“Say you’ve lent $100 million to a company and you had bought $100 million in credit-default swaps. In that circumstance, the creditor really doesn’t care whether or not the company goes under.”
-Henry Hu
Basis traders have been successfully arbitraging bonds and credit defaults swaps. The downside is that the ideal outcome for a basis trader is actual bankruptcy. This is pitting shareholders, bondholders... errr... EVERY OTHER STAKEHOLDER against these basis traders. Interestingly enough, it seems the basis traders have the upper hand in the battle because they can sit and wait, while the other stakeholders cannot.
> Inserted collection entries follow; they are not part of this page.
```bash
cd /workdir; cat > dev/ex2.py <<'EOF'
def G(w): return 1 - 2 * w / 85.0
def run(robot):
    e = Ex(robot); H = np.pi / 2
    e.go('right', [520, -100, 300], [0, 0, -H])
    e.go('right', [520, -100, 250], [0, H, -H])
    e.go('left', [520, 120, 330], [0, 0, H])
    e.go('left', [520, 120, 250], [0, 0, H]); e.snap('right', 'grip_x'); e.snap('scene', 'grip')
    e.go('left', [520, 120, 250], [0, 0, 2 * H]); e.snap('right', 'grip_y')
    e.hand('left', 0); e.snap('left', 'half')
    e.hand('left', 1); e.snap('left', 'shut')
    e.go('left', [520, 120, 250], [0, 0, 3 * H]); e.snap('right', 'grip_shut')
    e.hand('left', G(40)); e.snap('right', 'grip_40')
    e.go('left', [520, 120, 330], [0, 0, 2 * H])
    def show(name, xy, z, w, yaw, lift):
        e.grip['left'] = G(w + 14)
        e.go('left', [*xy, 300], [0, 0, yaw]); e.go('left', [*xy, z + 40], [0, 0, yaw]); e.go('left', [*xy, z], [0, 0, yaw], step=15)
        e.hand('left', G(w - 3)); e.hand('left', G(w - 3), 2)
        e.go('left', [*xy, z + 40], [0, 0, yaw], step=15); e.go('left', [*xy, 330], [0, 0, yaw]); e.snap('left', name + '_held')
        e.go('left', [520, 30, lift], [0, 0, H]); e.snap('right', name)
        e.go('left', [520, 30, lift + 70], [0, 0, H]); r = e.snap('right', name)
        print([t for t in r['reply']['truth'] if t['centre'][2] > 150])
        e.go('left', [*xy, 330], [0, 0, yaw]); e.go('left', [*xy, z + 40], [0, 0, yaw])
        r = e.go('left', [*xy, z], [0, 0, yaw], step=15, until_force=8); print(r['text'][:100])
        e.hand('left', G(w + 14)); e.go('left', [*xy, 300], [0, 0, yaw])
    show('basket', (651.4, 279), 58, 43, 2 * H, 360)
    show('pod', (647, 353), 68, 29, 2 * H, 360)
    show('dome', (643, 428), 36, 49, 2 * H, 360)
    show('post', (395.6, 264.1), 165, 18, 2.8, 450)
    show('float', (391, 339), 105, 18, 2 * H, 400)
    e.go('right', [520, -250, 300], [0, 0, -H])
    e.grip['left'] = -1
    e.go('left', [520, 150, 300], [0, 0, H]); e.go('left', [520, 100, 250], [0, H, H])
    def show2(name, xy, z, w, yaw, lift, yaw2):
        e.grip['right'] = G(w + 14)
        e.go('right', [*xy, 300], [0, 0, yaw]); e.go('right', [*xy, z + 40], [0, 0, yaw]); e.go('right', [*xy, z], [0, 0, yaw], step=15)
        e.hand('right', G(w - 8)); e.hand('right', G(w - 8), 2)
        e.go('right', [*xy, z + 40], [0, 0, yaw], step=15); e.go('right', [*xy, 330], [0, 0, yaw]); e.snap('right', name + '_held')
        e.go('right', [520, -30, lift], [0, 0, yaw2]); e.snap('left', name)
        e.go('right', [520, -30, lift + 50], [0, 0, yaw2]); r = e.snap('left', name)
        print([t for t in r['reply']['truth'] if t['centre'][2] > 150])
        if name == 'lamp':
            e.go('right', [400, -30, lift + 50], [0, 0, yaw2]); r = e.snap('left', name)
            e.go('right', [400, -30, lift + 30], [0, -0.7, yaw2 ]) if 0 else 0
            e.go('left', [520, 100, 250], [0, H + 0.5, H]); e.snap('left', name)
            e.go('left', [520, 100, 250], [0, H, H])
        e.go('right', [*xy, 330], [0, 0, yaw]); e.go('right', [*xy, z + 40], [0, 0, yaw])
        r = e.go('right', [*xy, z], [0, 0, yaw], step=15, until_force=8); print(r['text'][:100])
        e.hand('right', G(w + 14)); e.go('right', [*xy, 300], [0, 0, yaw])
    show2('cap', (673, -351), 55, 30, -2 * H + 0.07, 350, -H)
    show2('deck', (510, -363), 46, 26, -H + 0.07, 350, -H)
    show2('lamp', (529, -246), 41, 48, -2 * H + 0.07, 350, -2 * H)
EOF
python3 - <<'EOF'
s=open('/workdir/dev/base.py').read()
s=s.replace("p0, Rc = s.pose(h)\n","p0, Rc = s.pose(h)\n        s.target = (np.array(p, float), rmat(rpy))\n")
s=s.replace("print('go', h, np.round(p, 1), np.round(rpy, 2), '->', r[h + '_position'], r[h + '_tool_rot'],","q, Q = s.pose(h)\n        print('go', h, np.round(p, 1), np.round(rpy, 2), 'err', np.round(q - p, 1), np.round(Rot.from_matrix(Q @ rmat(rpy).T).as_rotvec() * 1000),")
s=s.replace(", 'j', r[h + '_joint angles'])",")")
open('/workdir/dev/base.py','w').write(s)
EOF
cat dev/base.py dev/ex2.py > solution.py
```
Talk about epic battle to the death.
General Electric (GE) for example is clearly caught in the crosshairs of this trade and is just one of many wounded enterprises currently being sniped... (More
here.)
NOTE: Before you all rage at the injustice make damn sure you note that these traders did NOT put these companies into their respective situations. The companies did that all by themselves through their reckless behavior. Economic turbo Darwinism ain't pretty, but it is absolutely necessary.
Darth Wall Street Thwarting Debtors With Credit Swaps (Update2) : "Amusement-park operator
Six Flags Inc. and automaker
Ford Motor Co. may be pushed toward bankruptcy by bondholders trying to profit from credit-default swaps that protect against losses on their high-yield debt.
By employing a so-called negative-basis trade, investors could buy Six Flags bonds at 20.5 cents on the dollar and credit- default swaps at 71 cents. If the New York-based chain defaults, the creditors would receive the face value of the debt, minus costs. In a Feb. 27 note,
Citigroup Inc.’s high-yield strategists put that profit at 6 percentage points, or $600,000 on a $10 million purchase.
Investors who bet on the collapse of a company are pitting themselves against traditional debt holders at a time when Moody’s Investors Service projects defaults will more than triple this year to the worst level since the Great Depression. The clash may stall restructuring efforts to prevent bankruptcies, as basis traders may be less inclined to participate in distressed debt exchanges, said
Matthew Eagan, an investment manager at Boston-based Loomis Sayles & Co., with $7 billion in high-yield assets.
“Before, you really had to worry mostly about where you were in the” company’s capital structure, he said. “Now, you have to consider the possibility that you might have this large holder of CDS incentivized to see it go into bankruptcy. It’s something that’s going to come up more and more.”